Reporter : Odhe
Editor : Redaktur
HALTIM, Teropongmalut.com – Sembilan kelompok warga masyarakat yang mengapling lahan hutan wilayah desa Saolat Kecamatan Wasile Selatan Kabupaten Halmahera Timur (Haltim) Provinsi Maluku Utara (Malut) mengeluhkan pelayanan Surat Keterangan Tanah (SKT) yang hingga kini belum dikeluarkan oleh Pemerintah Desa setempat. Namun sayangnya, sejauh ini pemerintah desa setempat terlihat cuek, padahal pihak perusahaan sudah meminta dokumen SKT tersebut.
Karena, lahan-lahan hutan yang dikapling warga masyarakat sudah dibongkar habis oleh beberapa perusahaan pertambangan nikel ini diantaranya PT PP Presisi Tbk, PT Mega Haltim Mineral (MHM), PT Indonesia Weda Bay Industrial Park (IWIP). Dan jauh sebelumnya (dua tahun lalu) pihak perusahaan sudah meminta dokumen SKT tersebut.
Sembilan kelompok warga desa Saolat yang mengeluhkan pelayanan SKT ini diantaranya kelompok Bersama yang ketuai Yohanes Kanyo, kelompok Toni Hininga yang diketuai Hopni Sabana, kelompok Tongone yang diketuai Rudolf Sabana, kelompok Toni Dora yang diketuai Derdik Dawanaka, kelompok Faduli diketuai oleh Korneles Bau, kelompok Toni Hingahu yang diketuai oleh Mubin Abas, kelompok Kreselda yang diketuai Noya Dawanaka, kelompok Horimoi diketuai Arnold Lalang, kelompok Homakiriwo diketuai Ferdison Dawanaka.
Berdasarkan keterangan sumber informasi yang diperoleh media ini Jumat, (07/04/2023) sore tadi bahwa sembilan kelompok warga yang mengapling lahan hutan di wilayah desa Saolat Kecamatan Wasile Selatan ini sudah memiliki peta dan titik koordinat dengan luasan lahan yang berbeda.

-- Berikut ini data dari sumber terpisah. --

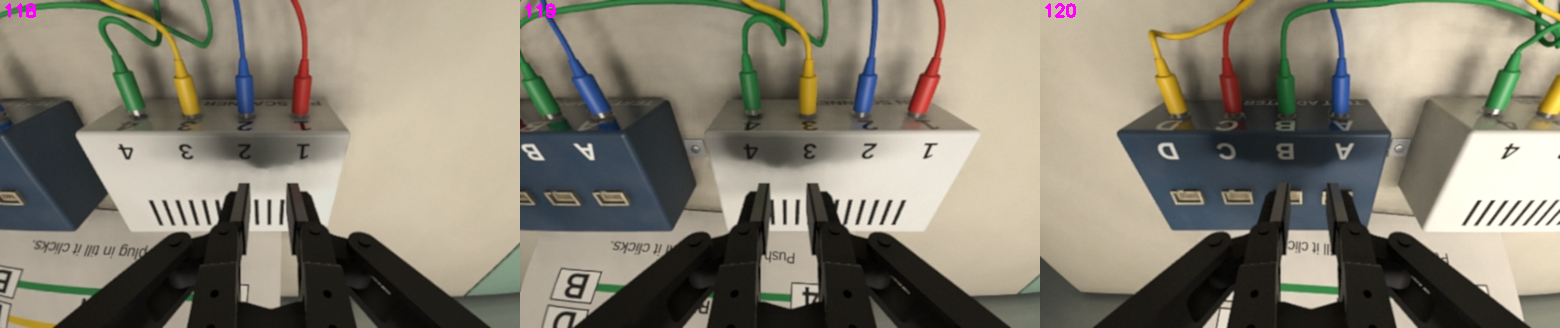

Dan lahan-lahan kelompok tersebut langsung diukur oleh pihak perusahaan. Kendalanya hanya di Kades Saolat yang hingga kini belum mengeluarkan SKT-nya.
Namun, sejuah ini Kades Saolat Melieser Dawanaka belum menerbitkan Surat Keterangan Tanah yang dalamnya sudah tentu ada Surat Kepemilikan Lahan, dan Surat Keterangan Tidak Sengketa,” jelas sumber ini via sambungan telpon genggam kepada media ini.
Warga kelompok pun menilai setiap rapat bersama Kades Saolat Melieser Dawanaka menyampaikan presentasi 20 sampai 80 persen. Artinya, 80 persen masuk ke desa dan 20 persen untuk warga masyarakat kelompok,” keluh sumber yang enggan identitasnya disebutkan ini.
Terkait keluhan ini, Kepala Desa (Kades) Saolat Melieser Dawanaka saat dikonfirmasi via sambungan telpon genggam (VC) media ini Jumat, (07/04/2023) sore tadi menyatakan bahwa soal 20 dan 80 persen itu Kades Saolat sebut fitnah alias tidak benar itu.
“Kalo soal issue 20/80 persen masuk ke desa itu fitnah, saya tidak pernah sampaikan presentasi itu,” sanggah Kades Saolat via sambungan telpon genggam alias Video Cool (VC).
Kades Saolat juga menyampaikan bahwa lahan yang dimiliki oleh masyarakat harus dipertimbangkan, itu atas arahan pemerintah daerah sehingga lahan-lahan warga kelompok belum dikeluarkan SKT. Namun, Kades Saolat mengakui sudah berulangkali berkoordinasi lahan warga dengan pihak perusahaan. Bahkan tong perjuangkan namun belum ada kepastian sampai saat ini,” tuntasnya.